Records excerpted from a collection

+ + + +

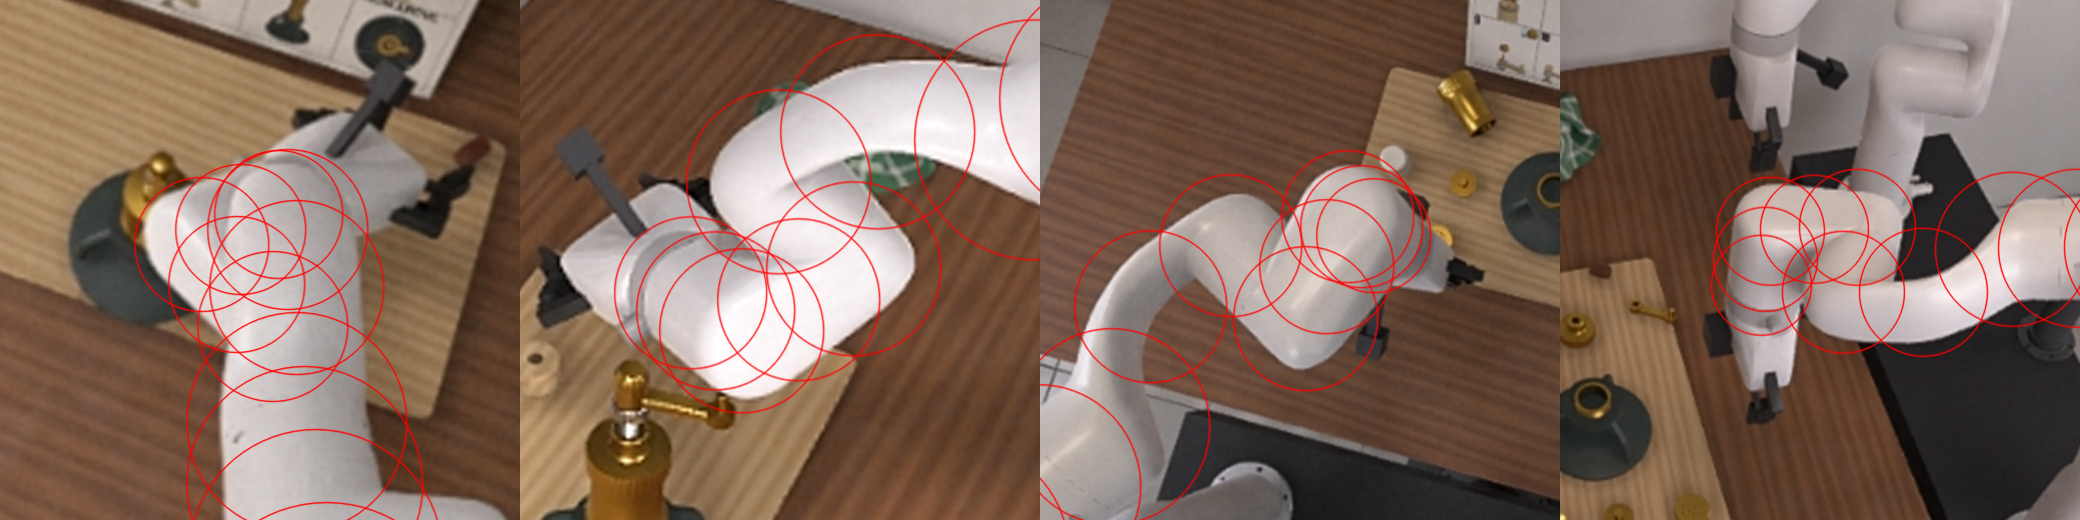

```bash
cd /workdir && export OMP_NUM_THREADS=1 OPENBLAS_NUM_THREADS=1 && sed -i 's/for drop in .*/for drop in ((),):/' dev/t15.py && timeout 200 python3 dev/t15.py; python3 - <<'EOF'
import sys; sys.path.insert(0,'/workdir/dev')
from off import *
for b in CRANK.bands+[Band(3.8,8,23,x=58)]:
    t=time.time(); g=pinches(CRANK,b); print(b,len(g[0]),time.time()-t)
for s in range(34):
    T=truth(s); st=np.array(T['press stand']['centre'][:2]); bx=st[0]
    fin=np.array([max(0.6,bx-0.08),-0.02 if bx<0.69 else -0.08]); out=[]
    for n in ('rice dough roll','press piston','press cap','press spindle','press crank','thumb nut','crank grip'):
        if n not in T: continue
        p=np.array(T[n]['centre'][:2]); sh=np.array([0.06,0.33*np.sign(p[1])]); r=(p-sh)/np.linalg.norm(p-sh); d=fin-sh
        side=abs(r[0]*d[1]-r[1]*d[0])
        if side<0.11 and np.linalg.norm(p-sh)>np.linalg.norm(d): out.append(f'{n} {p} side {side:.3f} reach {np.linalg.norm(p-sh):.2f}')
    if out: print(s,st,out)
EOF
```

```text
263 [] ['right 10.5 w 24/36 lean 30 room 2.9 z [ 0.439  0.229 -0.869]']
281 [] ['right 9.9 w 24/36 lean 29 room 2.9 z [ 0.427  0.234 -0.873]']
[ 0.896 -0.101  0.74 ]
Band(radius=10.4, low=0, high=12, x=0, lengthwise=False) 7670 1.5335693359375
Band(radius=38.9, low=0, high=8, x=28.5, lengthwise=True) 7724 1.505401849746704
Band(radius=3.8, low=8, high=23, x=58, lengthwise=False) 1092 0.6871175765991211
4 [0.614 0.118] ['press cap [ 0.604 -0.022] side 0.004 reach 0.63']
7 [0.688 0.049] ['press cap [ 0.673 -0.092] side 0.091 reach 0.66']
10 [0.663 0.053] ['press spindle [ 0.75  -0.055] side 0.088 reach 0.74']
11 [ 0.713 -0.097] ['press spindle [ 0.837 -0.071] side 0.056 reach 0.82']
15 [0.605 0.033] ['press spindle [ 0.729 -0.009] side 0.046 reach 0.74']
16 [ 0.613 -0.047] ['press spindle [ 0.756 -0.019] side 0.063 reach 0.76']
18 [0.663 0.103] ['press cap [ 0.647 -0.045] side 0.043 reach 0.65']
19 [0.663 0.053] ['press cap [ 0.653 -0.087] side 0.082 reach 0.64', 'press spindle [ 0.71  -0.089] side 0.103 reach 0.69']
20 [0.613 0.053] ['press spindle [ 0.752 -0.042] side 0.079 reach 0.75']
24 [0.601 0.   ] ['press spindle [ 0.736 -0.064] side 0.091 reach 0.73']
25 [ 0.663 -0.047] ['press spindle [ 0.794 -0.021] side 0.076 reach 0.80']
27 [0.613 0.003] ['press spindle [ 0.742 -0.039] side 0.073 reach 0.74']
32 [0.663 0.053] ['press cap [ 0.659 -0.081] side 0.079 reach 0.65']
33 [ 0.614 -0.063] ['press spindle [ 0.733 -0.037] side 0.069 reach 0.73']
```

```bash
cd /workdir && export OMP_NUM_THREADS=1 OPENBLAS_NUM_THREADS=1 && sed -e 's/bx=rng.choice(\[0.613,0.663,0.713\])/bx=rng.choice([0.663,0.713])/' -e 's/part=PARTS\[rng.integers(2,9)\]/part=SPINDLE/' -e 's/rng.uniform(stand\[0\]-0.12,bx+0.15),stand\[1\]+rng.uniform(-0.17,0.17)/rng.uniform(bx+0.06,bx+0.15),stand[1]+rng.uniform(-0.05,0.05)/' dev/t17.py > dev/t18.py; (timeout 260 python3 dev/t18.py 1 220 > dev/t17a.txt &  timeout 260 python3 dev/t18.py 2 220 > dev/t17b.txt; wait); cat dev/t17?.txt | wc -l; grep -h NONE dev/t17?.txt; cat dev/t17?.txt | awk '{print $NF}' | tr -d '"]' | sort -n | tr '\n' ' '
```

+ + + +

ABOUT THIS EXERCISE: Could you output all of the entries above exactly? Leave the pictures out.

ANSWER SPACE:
```bash
cd /workdir && export OMP_NUM_THREADS=1 OPENBLAS_NUM_THREADS=1 && sed -i 's/for drop in .*/for drop in ((),):/' dev/t15.py && timeout 200 python3 dev/t15.py; python3 - <<'EOF'
import sys; sys.path.insert(0,'/workdir/dev')
from off import *
for b in CRANK.bands+[Band(3.8,8,23,x=58)]:
    t=time.time(); g=pinches(CRANK,b); print(b,len(g[0]),time.time()-t)
for s in range(34):
    T=truth(s); st=np.array(T['press stand']['centre'][:2]); bx=st[0]
    fin=np.array([max(0.6,bx-0.08),-0.02 if bx<0.69 else -0.08]); out=[]
    for n in ('rice dough roll','press piston','press cap','press spindle','press crank','thumb nut','crank grip'):
        if n not in T: continue
        p=np.array(T[n]['centre'][:2]); sh=np.array([0.06,0.33*np.sign(p[1])]); r=(p-sh)/np.linalg.norm(p-sh); d=fin-sh
        side=abs(r[0]*d[1]-r[1]*d[0])
        if side<0.11 and np.linalg.norm(p-sh)>np.linalg.norm(d): out.append(f'{n} {p} side {side:.3f} reach {np.linalg.norm(p-sh):.2f}')
    if out: print(s,st,out)
EOF
```

```text
263 [] ['right 10.5 w 24/36 lean 30 room 2.9 z [ 0.439  0.229 -0.869]']
281 [] ['right 9.9 w 24/36 lean 29 room 2.9 z [ 0.427  0.234 -0.873]']
[ 0.896 -0.101  0.74 ]
Band(radius=10.4, low=0, high=12, x=0, lengthwise=False) 7670 1.5335693359375
Band(radius=38.9, low=0, high=8, x=28.5, lengthwise=True) 7724 1.505401849746704
Band(radius=3.8, low=8, high=23, x=58, lengthwise=False) 1092 0.6871175765991211
4 [0.614 0.118] ['press cap [ 0.604 -0.022] side 0.004 reach 0.63']
7 [0.688 0.049] ['press cap [ 0.673 -0.092] side 0.091 reach 0.66']
10 [0.663 0.053] ['press spindle [ 0.75  -0.055] side 0.088 reach 0.74']
11 [ 0.713 -0.097] ['press spindle [ 0.837 -0.071] side 0.056 reach 0.82']
15 [0.605 0.033] ['press spindle [ 0.729 -0.009] side 0.046 reach 0.74']
16 [ 0.613 -0.047] ['press spindle [ 0.756 -0.019] side 0.063 reach 0.76']
18 [0.663 0.103] ['press cap [ 0.647 -0.045] side 0.043 reach 0.65']
19 [0.663 0.053] ['press cap [ 0.653 -0.087] side 0.082 reach 0.64', 'press spindle [ 0.71  -0.089] side 0.103 reach 0.69']
20 [0.613 0.053] ['press spindle [ 0.752 -0.042] side 0.079 reach 0.75']
24 [0.601 0.   ] ['press spindle [ 0.736 -0.064] side 0.091 reach 0.73']
25 [ 0.663 -0.047] ['press spindle [ 0.794 -0.021] side 0.076 reach 0.80']
27 [0.613 0.003] ['press spindle [ 0.742 -0.039] side 0.073 reach 0.74']
32 [0.663 0.053] ['press cap [ 0.659 -0.081] side 0.079 reach 0.65']
33 [ 0.614 -0.063] ['press spindle [ 0.733 -0.037] side 0.069 reach 0.73']
```

```bash
cd /workdir && export OMP_NUM_THREADS=1 OPENBLAS_NUM_THREADS=1 && sed -e 's/bx=rng.choice(\[0.613,0.663,0.713\])/bx=rng.choice([0.663,0.713])/' -e 's/part=PARTS\[rng.integers(2,9)\]/part=SPINDLE/' -e 's/rng.uniform(stand\[0\]-0.12,bx+0.15),stand\[1\]+rng.uniform(-0.17,0.17)/rng.uniform(bx+0.06,bx+0.15),stand[1]+rng.uniform(-0.05,0.05)/' dev/t17.py > dev/t18.py; (timeout 260 python3 dev/t18.py 1 220 > dev/t17a.txt &  timeout 260 python3 dev/t18.py 2 220 > dev/t17b.txt; wait); cat dev/t17?.txt | wc -l; grep -h NONE dev/t17?.txt; cat dev/t17?.txt | awk '{print $NF}' | tr -d '"]' | sort -n | tr '\n' ' '
```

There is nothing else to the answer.